The usual housing affordability story is simple: house prices rise, wages fail to keep up, and price-to-wage ratios climb.
That story is true, but incomplete.
Most people do not buy a house with cash. They buy with a mortgage, and mortgage affordability depends on both loan size and interest rates. A house at 15% mortgage rates is a very different proposition from the same house at 3%.
This article rebuilds that affordability story using a simple mortgage model over long-run Irish data. It focuses on four linked views: asset price burden, entry payment burden, burden over the life of the mortgage, and lifetime wage share absorbed by the mortgage. A compact PVAF-based model at the end ties interest rates to supportable price-to-wage ratios.
1) The Asset Price Story vs Payment Story
Price-to-wage ratios have clearly risen over the long run. But this is where the usual affordability story misleads us. A high house price relative to wages is an asset-price problem. It is not automatically a monthly-payment problem.
It makes the crisis look like a simple story of houses outrunning wages, when the mortgage burden data tells a more complicated story.
On this measure, the average affordability crisis is less obvious than the asset-price chart suggests. The deeper problem is not that recent buyers are always paying a historically unprecedented share of income each month. It’s that falling interest rates provided earlier buyers a huge wealth transfer by pushing up asset prices, while newer buyers are being asked to buy in after much of that transfer has already happened.

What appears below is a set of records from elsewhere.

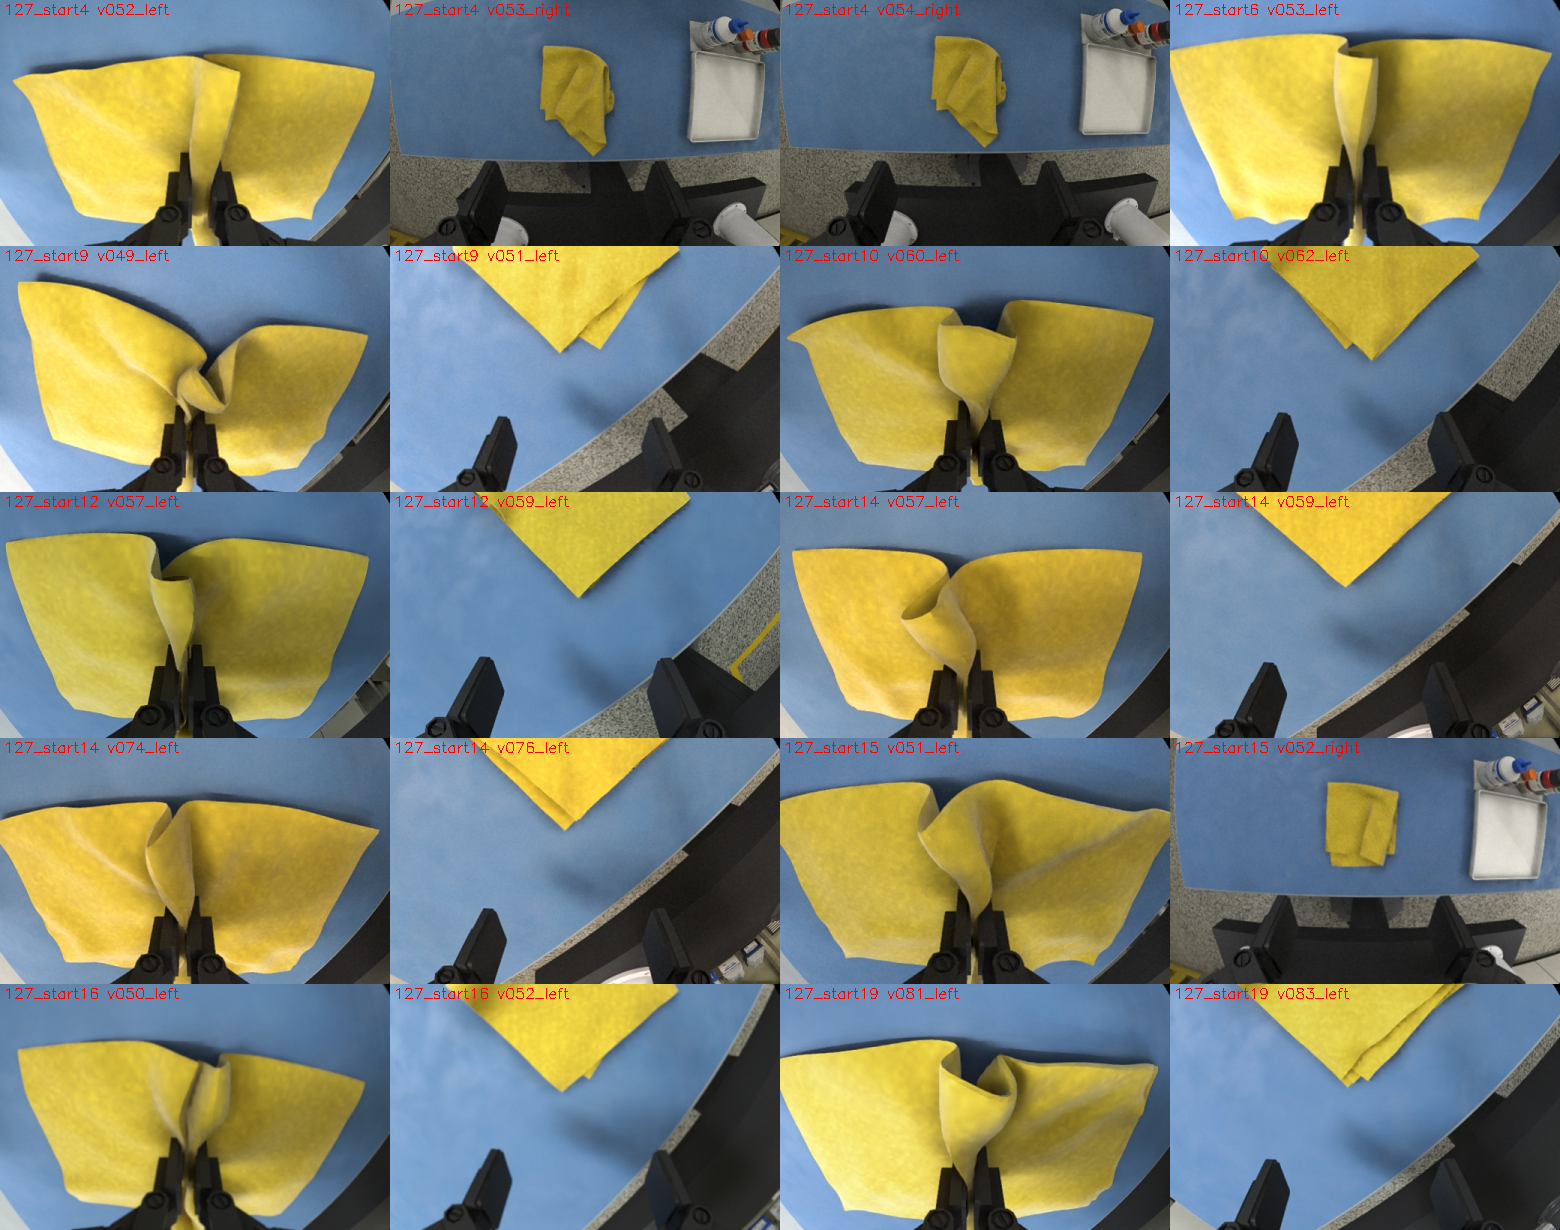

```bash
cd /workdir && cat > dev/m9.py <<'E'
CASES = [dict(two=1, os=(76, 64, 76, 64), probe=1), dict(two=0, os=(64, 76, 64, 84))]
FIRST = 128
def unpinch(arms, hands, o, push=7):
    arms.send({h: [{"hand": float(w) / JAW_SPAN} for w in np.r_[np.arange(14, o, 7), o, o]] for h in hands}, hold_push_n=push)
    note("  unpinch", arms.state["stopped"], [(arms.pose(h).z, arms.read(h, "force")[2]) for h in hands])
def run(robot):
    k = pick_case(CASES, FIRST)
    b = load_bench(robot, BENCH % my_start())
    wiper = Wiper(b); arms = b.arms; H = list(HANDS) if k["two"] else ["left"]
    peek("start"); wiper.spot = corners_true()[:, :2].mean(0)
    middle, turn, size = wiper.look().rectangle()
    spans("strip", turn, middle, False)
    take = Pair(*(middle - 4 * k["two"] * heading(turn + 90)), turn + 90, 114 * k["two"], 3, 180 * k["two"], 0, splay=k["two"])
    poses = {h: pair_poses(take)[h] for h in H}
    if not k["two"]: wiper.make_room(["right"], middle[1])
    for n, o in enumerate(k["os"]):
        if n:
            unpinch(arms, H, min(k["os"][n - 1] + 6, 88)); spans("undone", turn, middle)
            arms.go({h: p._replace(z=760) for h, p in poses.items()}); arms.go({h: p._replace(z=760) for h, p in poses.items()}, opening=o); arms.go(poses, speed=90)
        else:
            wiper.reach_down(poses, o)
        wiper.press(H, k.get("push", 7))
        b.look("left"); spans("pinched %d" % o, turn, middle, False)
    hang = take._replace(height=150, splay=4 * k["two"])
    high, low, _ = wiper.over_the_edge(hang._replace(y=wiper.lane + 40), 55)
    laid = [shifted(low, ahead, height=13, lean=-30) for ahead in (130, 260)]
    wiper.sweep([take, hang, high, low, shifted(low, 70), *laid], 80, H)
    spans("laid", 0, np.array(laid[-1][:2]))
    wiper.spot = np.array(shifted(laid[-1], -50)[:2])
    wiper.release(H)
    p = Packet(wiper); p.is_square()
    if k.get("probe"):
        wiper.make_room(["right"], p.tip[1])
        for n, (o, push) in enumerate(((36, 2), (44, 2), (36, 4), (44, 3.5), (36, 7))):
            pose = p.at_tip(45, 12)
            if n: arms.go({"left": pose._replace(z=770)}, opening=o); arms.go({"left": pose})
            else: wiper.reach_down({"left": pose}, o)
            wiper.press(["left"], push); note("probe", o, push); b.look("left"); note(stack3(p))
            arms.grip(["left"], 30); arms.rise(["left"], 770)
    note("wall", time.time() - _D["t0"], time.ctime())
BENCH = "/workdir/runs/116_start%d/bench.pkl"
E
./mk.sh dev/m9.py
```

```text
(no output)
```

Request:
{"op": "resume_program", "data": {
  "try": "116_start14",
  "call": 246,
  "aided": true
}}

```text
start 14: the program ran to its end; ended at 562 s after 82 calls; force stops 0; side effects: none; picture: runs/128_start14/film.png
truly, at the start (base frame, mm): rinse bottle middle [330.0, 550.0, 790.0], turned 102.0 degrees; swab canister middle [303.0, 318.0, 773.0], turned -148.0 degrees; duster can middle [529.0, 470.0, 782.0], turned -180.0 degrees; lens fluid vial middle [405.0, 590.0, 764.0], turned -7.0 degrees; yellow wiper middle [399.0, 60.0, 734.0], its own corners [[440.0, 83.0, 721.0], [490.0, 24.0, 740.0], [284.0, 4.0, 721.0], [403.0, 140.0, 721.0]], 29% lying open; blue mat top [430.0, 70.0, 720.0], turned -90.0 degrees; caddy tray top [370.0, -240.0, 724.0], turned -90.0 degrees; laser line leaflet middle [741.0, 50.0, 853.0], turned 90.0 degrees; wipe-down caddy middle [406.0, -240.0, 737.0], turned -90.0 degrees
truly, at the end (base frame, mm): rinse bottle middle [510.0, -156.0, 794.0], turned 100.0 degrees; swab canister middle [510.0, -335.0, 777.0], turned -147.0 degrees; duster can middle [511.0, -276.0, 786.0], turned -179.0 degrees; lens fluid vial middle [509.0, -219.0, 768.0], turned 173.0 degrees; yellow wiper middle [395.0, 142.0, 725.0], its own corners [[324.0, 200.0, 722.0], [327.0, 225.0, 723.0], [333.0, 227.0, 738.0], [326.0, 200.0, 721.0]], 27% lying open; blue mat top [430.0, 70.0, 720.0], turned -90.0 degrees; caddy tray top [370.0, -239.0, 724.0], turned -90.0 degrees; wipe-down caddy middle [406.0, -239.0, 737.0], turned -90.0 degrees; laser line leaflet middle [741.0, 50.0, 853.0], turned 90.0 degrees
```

The crisis is not just affordability. It is a wealth transfer.
The chart below compares the long rise in price-to-wage ratios with the initial mortgage burden. House prices have clearly outrun wages as assets, but the first-year mortgage burden has not simply exploded in the same way. It has varied substantially over time, and today’s level sits much closer to historical experience than the price-to-wage ratio implies.
2) The Missing Variable: Interest Rates
In high-rate periods, a fixed monthly budget can support a smaller loan. In lower-rate periods, the same budget supports a larger loan. That mechanical channel matters.
As rates fell over decades, buyers could carry larger mortgages for the same initial payment burden. In a constrained market, that borrowing capacity can be capitalized into higher prices.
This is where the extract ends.